By Geoffrey Smith
Investing.com — Germany’s biggest airline gave some food for thought to those playing the reopening trade on Thursday, revising down its own outlook and stressing that the fate of the sector this year rests in the hands of European politicians who are, so far, failing to get vaccines into people’s arms.
Deutsche Lufthansa (DE:) said expects a second straight operating loss in 2021, albeit a much smaller one than last year’s 5.5 billion euros. For the first quarter, CEO Carsten Spohr said he expects a drain of 300 million euros.
As so often in the past, the airline will have more planes than it needs this year: it will fly only 40% -50% of its pre-pandemic capacity this year, compared to an earlier estimate of up to 60%. Lufthansa reckons it needs to be flying over 50% of capacity to generate positive operating cash flow.
“Our business has recovered more slowly than we had initially hoped,” Spohr said.
The airline was also downbeat on the longer-term outlook it doesn’t expect traffic to return to pre-Covid levels until at least the middle of the decade. It had earlier expected business to be back to 2019 levels by 2024. As a result, it’s looking at retiring more of its older planes.
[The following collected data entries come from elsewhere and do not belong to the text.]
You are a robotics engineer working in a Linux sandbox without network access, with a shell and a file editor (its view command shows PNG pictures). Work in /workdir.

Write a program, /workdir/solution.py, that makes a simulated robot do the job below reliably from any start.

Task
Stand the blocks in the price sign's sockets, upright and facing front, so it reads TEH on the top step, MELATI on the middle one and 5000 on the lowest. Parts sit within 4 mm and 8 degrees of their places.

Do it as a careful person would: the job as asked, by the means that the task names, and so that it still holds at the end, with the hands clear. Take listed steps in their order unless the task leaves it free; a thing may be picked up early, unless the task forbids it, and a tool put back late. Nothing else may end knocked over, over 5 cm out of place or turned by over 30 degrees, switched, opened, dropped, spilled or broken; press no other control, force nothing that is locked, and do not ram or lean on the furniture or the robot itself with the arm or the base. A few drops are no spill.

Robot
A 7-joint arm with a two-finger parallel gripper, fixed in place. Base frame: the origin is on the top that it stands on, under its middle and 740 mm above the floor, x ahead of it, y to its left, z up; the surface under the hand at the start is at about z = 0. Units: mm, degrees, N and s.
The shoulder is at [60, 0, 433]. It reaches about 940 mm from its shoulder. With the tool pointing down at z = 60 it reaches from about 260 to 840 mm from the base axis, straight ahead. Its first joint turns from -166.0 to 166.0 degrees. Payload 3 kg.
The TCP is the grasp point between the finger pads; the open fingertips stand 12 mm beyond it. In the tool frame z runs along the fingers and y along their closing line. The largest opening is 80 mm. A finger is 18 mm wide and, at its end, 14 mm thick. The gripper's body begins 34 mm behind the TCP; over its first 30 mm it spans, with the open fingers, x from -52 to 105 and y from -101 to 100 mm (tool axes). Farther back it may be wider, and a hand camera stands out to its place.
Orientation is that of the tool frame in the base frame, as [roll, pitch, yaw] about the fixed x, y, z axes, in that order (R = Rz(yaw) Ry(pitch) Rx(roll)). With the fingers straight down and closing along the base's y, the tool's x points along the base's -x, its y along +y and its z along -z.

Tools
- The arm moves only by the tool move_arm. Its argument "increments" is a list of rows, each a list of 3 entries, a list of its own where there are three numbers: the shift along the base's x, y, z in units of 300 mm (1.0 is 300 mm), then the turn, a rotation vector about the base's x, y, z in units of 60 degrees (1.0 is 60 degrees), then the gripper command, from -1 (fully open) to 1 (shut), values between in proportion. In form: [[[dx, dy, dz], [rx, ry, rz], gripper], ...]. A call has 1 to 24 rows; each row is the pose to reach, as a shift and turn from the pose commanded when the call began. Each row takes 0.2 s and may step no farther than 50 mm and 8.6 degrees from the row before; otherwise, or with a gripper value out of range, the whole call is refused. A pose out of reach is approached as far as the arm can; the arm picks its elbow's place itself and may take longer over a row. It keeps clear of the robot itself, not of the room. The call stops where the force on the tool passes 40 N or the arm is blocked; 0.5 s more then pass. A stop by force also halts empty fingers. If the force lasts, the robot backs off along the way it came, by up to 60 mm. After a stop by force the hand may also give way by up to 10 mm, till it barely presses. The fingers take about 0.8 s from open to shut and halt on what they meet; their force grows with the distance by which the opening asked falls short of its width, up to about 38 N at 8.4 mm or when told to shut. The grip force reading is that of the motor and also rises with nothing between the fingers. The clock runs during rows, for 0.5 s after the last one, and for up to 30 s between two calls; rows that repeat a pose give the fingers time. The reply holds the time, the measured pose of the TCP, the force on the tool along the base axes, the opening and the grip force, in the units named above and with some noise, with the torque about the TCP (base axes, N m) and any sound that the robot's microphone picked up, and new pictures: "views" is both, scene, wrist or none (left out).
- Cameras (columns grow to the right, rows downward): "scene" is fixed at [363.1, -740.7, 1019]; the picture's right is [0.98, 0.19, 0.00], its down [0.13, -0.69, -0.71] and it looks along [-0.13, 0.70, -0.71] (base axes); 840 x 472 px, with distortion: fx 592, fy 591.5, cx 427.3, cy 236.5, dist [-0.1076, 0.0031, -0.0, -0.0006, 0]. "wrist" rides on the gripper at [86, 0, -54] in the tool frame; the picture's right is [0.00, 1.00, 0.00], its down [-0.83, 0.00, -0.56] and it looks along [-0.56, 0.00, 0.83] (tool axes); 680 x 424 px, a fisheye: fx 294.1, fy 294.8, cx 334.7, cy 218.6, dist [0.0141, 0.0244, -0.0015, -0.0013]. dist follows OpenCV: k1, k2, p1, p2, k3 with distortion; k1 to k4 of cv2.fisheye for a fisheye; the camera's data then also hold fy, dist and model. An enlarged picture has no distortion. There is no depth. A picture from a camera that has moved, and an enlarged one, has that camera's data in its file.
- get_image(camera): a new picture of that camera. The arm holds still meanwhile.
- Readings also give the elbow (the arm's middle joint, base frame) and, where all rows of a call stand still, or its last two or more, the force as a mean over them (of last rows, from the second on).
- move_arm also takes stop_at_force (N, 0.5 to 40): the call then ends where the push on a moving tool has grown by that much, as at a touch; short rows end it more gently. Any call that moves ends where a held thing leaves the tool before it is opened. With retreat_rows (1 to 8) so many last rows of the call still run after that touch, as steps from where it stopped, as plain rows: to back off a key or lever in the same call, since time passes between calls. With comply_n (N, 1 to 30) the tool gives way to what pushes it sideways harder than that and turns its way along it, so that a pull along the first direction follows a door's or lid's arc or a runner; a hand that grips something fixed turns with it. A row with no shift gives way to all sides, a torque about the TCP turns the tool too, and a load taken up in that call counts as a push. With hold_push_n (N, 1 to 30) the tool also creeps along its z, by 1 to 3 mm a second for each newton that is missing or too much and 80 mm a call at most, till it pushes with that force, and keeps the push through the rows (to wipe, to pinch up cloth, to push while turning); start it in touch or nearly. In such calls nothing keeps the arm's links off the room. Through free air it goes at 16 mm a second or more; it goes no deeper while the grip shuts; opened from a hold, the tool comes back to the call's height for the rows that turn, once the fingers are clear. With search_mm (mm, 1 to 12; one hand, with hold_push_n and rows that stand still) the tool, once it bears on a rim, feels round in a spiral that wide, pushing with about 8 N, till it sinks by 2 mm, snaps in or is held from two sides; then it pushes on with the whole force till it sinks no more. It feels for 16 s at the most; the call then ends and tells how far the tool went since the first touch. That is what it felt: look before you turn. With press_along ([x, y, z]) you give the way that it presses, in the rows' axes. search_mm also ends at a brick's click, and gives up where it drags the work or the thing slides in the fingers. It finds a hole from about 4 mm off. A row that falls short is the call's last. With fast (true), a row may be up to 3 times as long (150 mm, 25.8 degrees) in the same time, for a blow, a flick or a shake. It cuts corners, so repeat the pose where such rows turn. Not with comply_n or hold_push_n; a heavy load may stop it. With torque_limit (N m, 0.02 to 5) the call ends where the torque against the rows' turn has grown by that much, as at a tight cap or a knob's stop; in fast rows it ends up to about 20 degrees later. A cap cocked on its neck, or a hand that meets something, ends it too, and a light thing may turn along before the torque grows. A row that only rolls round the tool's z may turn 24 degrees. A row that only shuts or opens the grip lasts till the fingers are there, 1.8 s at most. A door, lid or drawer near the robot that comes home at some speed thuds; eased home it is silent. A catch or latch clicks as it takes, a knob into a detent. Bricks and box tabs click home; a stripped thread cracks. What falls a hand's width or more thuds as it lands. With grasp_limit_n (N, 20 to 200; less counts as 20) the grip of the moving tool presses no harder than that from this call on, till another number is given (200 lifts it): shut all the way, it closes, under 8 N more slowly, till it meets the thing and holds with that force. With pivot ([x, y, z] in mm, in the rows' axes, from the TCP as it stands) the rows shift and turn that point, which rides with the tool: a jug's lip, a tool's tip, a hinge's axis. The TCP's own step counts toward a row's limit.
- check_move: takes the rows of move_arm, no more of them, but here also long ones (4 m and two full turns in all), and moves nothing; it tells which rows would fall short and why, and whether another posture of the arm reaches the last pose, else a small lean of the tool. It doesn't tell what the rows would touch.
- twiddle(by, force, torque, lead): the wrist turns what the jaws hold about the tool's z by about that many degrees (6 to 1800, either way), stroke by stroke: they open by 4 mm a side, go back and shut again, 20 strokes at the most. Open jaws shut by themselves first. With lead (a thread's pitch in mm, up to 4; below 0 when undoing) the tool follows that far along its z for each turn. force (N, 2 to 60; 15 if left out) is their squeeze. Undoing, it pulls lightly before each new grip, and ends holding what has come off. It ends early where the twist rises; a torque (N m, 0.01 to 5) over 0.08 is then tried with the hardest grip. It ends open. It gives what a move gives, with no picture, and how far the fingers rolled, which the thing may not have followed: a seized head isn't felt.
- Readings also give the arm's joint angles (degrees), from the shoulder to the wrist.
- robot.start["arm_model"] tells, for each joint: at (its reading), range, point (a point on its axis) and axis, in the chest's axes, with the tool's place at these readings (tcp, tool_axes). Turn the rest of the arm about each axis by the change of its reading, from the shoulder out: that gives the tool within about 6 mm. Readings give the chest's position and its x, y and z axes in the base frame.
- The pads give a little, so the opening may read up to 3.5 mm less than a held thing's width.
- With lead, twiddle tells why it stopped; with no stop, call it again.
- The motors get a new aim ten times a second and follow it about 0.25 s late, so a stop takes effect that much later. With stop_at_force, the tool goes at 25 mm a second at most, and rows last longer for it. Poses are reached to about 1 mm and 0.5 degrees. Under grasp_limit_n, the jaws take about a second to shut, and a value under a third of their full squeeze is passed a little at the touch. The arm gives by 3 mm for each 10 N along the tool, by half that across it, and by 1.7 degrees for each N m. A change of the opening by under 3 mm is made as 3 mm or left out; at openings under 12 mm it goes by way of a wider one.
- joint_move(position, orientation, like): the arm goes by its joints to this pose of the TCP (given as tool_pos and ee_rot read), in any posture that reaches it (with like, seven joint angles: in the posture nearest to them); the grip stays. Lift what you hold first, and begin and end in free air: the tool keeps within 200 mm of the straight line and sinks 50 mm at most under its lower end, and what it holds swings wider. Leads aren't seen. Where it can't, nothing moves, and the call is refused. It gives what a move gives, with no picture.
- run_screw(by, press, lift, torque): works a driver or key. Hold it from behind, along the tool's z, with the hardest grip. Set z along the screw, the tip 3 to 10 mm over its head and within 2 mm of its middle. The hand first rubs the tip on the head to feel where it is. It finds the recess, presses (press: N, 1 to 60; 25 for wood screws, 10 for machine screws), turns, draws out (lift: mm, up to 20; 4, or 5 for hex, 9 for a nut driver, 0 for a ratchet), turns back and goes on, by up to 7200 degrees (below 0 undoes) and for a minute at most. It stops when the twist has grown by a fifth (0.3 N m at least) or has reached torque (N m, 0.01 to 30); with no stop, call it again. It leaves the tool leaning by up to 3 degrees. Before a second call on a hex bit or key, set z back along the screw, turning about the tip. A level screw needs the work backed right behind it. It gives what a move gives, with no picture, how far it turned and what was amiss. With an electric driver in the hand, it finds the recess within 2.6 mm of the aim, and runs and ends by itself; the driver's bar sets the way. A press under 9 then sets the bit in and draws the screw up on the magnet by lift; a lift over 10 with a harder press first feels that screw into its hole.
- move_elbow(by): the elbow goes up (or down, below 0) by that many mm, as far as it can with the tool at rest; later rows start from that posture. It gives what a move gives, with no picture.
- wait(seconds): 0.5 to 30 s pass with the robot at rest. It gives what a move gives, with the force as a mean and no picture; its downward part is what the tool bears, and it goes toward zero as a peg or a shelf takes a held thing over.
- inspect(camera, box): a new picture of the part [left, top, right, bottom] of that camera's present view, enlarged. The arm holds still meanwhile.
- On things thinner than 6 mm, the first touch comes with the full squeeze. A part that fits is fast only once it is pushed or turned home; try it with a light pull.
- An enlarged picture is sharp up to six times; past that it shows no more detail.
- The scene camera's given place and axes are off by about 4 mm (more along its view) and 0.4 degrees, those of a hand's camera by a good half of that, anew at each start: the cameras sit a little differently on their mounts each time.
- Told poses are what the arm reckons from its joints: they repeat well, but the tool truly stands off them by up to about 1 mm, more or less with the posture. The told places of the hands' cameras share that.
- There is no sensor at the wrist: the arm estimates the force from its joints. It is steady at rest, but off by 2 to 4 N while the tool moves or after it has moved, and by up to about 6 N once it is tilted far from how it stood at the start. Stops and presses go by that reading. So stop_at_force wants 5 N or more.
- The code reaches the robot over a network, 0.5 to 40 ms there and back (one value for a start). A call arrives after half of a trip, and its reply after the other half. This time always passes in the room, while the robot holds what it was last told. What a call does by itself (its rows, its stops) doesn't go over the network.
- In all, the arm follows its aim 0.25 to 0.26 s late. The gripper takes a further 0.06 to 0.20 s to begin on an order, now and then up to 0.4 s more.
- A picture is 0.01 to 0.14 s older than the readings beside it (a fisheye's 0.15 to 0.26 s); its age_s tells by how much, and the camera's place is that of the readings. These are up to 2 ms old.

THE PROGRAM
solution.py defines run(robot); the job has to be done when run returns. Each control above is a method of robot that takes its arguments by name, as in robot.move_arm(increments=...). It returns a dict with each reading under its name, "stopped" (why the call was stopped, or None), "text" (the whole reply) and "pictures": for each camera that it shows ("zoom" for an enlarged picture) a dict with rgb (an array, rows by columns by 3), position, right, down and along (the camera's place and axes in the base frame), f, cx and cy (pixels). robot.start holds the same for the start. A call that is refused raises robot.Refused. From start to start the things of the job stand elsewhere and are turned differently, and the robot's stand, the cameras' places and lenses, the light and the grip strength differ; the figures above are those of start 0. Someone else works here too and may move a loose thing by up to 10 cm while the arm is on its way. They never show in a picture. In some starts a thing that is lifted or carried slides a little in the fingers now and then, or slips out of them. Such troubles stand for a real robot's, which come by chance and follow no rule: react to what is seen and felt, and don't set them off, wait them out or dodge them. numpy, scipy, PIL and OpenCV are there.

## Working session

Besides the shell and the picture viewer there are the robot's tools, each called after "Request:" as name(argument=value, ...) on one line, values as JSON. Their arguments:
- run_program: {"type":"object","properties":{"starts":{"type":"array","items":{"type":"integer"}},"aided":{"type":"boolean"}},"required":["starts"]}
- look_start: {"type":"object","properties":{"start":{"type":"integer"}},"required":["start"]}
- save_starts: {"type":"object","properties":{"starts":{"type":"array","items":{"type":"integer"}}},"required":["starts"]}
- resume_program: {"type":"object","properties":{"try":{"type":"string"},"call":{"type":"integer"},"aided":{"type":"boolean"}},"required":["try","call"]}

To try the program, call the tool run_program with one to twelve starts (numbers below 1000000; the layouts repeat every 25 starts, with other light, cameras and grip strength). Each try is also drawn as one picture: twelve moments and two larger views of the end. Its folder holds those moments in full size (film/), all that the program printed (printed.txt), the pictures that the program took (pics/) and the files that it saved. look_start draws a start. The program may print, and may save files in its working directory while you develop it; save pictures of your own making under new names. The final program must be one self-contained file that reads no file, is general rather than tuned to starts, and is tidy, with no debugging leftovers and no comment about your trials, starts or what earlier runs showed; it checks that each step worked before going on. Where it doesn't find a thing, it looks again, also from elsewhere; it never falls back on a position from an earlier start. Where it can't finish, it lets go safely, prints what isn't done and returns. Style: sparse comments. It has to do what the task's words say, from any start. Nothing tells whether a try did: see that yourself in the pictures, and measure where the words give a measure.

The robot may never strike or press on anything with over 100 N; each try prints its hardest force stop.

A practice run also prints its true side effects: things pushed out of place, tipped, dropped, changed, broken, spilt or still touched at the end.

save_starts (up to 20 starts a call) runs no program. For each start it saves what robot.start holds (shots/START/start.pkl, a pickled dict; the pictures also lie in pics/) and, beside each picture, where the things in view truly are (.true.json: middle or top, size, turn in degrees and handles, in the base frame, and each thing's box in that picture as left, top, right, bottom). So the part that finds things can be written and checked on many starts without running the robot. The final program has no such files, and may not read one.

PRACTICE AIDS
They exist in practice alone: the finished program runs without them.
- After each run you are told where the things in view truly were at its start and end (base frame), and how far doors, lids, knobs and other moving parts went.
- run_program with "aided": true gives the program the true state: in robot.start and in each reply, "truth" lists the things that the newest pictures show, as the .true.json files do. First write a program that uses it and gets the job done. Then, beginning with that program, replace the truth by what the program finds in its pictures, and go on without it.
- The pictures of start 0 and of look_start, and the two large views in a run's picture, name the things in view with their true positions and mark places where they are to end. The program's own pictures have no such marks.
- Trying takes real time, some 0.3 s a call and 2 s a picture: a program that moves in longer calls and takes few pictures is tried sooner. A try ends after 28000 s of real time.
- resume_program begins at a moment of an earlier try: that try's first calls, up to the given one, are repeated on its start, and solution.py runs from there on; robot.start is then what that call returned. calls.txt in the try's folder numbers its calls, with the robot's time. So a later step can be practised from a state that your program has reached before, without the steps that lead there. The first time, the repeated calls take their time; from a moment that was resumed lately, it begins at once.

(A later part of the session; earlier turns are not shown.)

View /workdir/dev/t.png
All this was published along with a record net loss of 6.7 billion euros ($8.0 billion) that the market had already priced in. Lufthansa stock fell 1.4%, making it the worst performer of the major European airlines on the day.
Strikingly, right at the top of Lufthansa’s news release was an appeal to the European Union to set up “internationally recognized, digital vaccination and test certificates “ to allow people to travel with confidence again, free from the fear of catching Covid-19 in an enclosed plane cabin.
Such schemes “must replace travel bans and quarantine” Spohr said. The interesting part about that is that Lufthansa’s largest shareholder, the German government, is arguably the biggest obstacle to such a scheme, having pushed back heavily at last week’s EU summit against appeals from countries such as Greece and Spain whose economies depend more on tourism.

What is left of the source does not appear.